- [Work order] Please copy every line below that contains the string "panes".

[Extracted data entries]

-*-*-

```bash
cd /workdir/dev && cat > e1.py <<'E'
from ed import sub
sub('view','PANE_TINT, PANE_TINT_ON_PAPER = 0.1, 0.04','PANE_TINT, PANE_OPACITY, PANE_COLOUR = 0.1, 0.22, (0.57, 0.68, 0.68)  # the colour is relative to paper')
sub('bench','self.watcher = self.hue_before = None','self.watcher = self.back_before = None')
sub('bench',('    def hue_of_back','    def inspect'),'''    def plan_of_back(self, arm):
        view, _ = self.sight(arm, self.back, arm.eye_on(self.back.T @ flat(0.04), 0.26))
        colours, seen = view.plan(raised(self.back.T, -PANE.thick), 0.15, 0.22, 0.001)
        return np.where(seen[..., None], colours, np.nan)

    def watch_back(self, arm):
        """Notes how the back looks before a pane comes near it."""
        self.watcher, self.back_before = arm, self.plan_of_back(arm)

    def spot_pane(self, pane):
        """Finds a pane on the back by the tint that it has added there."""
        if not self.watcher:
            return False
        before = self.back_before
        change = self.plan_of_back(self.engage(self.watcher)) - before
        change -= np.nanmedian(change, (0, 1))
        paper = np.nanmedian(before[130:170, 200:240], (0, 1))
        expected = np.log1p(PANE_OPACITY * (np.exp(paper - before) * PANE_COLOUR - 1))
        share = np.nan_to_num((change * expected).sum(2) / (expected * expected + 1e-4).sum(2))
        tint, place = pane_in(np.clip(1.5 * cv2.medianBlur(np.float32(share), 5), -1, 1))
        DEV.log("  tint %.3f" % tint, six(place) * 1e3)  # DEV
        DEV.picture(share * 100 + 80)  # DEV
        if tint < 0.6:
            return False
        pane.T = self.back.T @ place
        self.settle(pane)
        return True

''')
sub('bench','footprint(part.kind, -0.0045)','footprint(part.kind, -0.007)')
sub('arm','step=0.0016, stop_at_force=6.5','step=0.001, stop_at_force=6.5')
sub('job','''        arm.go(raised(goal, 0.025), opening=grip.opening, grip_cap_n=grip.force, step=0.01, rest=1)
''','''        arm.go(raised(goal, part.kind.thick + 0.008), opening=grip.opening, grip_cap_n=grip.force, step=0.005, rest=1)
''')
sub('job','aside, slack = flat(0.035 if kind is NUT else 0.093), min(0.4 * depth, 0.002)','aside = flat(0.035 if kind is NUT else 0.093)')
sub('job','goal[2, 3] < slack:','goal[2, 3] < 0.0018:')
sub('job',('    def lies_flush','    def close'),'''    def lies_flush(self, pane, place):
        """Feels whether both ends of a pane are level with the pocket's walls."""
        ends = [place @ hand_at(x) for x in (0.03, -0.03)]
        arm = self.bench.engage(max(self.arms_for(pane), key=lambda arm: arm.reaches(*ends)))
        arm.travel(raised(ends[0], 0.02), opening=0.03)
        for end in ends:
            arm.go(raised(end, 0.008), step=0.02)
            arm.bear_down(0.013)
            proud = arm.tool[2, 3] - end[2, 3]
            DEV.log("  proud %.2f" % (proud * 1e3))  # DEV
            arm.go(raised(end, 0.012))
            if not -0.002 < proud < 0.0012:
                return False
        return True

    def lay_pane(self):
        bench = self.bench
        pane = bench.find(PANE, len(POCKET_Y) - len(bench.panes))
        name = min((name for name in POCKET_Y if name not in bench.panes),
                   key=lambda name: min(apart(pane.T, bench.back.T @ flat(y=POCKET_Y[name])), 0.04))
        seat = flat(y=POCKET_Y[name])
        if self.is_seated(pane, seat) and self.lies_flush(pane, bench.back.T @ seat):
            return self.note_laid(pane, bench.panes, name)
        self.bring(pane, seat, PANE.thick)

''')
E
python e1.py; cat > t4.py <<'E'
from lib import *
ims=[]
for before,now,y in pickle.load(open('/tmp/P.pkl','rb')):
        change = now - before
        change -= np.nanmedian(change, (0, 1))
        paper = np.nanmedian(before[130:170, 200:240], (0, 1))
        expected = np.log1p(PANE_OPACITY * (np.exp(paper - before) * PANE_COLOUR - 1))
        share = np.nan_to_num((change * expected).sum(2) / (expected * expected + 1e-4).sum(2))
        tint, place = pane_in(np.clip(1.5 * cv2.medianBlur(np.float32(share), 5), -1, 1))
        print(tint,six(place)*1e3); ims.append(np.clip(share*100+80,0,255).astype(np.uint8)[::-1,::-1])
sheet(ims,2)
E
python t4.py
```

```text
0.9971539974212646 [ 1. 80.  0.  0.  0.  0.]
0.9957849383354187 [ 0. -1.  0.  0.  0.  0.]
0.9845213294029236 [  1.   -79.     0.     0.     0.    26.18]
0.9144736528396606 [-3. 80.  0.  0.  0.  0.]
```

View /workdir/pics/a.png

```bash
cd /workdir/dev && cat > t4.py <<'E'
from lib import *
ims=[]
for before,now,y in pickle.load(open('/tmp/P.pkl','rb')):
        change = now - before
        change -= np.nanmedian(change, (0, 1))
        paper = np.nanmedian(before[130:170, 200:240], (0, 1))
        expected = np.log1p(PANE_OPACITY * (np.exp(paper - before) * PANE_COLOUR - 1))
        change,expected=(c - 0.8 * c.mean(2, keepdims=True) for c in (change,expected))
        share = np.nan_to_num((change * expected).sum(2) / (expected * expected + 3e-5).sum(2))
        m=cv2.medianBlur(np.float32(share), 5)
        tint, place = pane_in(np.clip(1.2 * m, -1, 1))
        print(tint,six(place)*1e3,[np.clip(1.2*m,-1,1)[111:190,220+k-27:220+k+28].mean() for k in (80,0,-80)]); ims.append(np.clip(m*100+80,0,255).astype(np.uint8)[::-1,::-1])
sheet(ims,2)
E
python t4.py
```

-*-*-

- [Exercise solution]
        pane = bench.find(PANE, len(POCKET_Y) - len(bench.panes))
        name = min((name for name in POCKET_Y if name not in bench.panes),
            return self.note_laid(pane, bench.panes, name)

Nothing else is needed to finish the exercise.